We brought the girl into the first of the rear seats, where there was plenty of space between that and the first of the rearward facing front seats, and had just worked her coat off when Joss called me.

‘We’re off now, sir. Back in twenty minutes.’

As the door closed behind the last of them and I broke open a roll of bandage, the old lady looked quizzically at me.

‘Know what you’re doing, young man?’

‘More or less. I’m a doctor.’

‘Doctor, hey?’ She looked at me with open suspicion, and what with my bulky, oil-streaked and smelly furs, not to mention the fact that I hadn’t shaved for three days, I suppose there was justification enough for it. ‘You sure?’

‘Sure I’m sure,’ I said irritably. ‘What do you expect me to do – whip my medical degree out from under this parka or just wear round my neck a brass plate giving my consulting hours?’

‘We’ll get along, young man,’ she chuckled. She patted my arm, then turned to the young girl. ‘What’s your name, my dear?’

‘Helene.’ We could hardly catch it, the voice was so low: her embarrassment was positively painful.

‘Helene? A lovely name.’ And indeed, the way she said it made it sound so. ‘You’re not British, are you? Or American?’

‘I’m from Germany, madam.’

‘Don’t call me “madam”. You know, you speak English beautifully. Germany, hey? Bavaria, for a guess?’

‘Yes.’ The rather plain face was transfigured in a smile, and I mentally saluted the old lady for the ease with which she was distracting the young girl’s thoughts from the pain. ‘Munich. Perhaps you know it?’

‘Like the back of my hand,’ she said complacently. ‘And not just the Hofbrauhaus either. You’re still very young, aren’t you?’

‘I’m seventeen.’

‘Seventeen.’ A nostalgic sigh. ‘Ah, my dear, I remember when I was seventeen. A different world. There was no trans-Atlantic airliner in those days, I can tell you.’

‘In fact,’ I murmured, ‘the Wright brothers were hardly airborne.’ The face had been more than familiar to me, and I was annoyed that I should have taken so long in placing it: I suppose it was because her normal setting was so utterly different from this bleak and frozen world.

‘Being insulting, young man?’ she queried. But there was no offence in her face.

‘I can’t imagine anyone ever insulting you. The world was at your feet even in the Edwardian days, Miss LeGarde.’

‘You know me, then?’ She seemed genuinely pleased.

‘It would be difficult to find anyone who doesn’t know the name of Marie LeGarde.’ I nodded at the young girl. ‘See, Helene knows it too.’ And it was clear from the awe-struck expression on the young German girl’s face that the name meant as much to her as to me.
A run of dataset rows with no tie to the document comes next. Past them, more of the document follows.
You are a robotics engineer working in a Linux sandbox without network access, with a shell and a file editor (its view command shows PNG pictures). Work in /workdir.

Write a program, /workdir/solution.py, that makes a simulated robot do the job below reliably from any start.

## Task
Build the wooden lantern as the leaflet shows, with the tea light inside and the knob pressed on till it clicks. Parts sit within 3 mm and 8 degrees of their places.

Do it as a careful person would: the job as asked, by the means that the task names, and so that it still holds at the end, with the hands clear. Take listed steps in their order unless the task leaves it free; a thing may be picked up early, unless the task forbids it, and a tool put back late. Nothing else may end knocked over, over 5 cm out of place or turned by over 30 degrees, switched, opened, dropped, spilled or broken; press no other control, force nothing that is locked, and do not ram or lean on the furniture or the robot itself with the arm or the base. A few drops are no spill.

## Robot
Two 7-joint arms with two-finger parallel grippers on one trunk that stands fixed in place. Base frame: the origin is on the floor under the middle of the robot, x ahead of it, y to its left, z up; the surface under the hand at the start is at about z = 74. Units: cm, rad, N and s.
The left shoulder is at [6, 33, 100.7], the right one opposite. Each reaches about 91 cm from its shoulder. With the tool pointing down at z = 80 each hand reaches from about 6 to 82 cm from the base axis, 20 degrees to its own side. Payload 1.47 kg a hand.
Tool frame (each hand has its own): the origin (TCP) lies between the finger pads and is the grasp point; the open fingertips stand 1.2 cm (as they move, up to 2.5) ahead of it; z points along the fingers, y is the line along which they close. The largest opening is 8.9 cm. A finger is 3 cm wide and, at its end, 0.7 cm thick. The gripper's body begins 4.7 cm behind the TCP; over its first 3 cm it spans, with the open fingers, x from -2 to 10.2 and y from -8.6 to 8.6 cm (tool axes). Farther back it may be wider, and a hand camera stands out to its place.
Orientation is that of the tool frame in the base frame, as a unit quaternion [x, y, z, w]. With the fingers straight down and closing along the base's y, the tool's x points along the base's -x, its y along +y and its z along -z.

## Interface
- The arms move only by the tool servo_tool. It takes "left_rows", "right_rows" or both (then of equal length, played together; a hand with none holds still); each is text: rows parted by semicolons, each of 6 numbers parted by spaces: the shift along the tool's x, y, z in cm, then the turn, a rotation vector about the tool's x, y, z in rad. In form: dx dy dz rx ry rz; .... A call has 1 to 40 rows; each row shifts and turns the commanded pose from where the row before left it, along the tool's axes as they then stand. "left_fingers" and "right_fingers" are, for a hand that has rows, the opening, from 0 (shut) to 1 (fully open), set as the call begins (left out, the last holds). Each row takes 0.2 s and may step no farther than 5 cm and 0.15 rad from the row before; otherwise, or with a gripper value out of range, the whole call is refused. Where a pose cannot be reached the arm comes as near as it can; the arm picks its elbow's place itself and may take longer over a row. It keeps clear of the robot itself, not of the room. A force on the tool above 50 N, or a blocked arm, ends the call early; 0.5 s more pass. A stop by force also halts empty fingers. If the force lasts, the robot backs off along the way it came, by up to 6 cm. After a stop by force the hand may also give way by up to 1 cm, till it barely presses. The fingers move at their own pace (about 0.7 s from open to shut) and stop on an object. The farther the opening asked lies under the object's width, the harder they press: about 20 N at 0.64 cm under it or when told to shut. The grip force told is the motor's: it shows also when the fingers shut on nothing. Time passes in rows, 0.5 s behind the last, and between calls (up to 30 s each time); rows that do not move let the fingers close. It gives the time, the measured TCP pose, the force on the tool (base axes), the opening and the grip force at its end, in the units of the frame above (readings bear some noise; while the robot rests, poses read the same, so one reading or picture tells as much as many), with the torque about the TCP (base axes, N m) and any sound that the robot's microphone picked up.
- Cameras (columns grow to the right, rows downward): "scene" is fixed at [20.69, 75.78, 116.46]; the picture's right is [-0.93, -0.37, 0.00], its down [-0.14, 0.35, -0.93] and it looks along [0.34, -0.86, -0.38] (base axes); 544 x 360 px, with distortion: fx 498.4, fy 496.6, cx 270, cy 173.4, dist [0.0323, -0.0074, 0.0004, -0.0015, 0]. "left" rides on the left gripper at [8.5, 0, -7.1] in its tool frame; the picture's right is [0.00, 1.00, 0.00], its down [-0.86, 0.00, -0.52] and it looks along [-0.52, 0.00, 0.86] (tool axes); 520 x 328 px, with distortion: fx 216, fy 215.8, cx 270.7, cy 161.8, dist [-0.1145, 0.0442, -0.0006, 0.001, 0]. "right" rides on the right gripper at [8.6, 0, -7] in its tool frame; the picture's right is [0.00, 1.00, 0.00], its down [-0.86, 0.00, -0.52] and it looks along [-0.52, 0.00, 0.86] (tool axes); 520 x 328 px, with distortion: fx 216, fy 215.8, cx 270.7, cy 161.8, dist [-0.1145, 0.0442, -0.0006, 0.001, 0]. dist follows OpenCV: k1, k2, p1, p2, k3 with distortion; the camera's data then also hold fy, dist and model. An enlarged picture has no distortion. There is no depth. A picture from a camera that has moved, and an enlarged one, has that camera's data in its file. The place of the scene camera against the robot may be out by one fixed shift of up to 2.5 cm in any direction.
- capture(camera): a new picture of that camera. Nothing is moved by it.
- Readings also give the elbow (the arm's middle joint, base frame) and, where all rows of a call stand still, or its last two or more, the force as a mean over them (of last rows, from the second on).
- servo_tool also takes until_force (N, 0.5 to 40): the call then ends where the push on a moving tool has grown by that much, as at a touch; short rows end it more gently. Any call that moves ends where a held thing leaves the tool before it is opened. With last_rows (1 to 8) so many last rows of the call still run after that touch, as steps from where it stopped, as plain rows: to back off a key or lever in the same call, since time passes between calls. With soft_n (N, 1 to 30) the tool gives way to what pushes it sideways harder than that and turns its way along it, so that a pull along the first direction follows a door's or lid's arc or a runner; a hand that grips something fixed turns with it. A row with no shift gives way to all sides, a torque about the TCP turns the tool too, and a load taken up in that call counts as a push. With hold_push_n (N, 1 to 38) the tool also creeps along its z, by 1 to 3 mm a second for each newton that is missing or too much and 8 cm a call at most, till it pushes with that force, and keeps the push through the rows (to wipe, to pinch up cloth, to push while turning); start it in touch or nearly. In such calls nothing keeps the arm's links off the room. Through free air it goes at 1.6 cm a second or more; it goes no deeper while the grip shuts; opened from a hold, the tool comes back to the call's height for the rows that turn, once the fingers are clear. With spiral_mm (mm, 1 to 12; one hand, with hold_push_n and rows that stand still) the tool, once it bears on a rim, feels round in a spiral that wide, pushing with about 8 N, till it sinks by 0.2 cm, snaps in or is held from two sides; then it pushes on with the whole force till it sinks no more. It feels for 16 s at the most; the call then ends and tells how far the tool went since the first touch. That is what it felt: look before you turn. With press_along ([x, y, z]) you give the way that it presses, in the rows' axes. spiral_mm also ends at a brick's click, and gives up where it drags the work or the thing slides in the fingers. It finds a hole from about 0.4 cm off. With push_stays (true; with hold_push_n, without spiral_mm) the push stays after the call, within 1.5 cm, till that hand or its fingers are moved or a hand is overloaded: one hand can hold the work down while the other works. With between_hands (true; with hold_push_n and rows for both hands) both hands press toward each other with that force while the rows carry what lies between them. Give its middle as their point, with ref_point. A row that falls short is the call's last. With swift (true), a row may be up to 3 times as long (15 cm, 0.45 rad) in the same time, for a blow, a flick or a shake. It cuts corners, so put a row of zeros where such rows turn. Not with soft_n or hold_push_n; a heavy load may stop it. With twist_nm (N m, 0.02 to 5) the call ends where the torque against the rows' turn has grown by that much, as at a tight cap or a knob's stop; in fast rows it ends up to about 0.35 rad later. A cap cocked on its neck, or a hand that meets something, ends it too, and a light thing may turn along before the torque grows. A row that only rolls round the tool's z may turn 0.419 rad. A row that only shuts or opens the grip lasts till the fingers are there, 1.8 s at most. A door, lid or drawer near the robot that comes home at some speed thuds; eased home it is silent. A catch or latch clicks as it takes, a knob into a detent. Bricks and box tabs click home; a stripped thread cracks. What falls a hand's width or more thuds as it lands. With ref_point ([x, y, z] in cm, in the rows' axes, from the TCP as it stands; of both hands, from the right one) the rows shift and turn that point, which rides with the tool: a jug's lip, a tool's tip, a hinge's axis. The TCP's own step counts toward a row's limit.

Twenty years queen of the music-hall, thirty years queen of the musical comedy stage, beloved wherever she was known less for her genius than for the innate kindliness and goodness which she tried to conceal from the world with a waspish tongue, for the half-dozen orphanages she maintained in Britain and Europe, Marie LeGarde was one of the few truly international names in the world of entertainment.

‘Yes, yes, I see you know my name.’ Marie LeGarde smiled at me. ‘But how did you know me?’

‘From your photograph, naturally. I saw it in Life the other week, Miss LeGarde.’

‘“Marie”, to my friends.’

‘I don’t know you,’ I protested.

‘I paid a small fortune to have that photograph retouched and made briefly presentable,’ she answered obliquely. ‘It was a splendid photograph, inasmuch as it bore precious little resemblance to the face that I carry about with me. Anyone who recognises me from that is my friend for life. Besides,’ she smiled, ‘I bear nothing but the most amicable feelings towards people who save my life.’

I said nothing, just concentrated on finishing the job of strapping up Helene’s arm and shoulders as quickly as possible: she was blue with cold, and shivering uncontrollably. But she hadn’t uttered a murmur throughout, and smiled gratefully at me when I was finished. Marie LeGarde regarded my handiwork approvingly.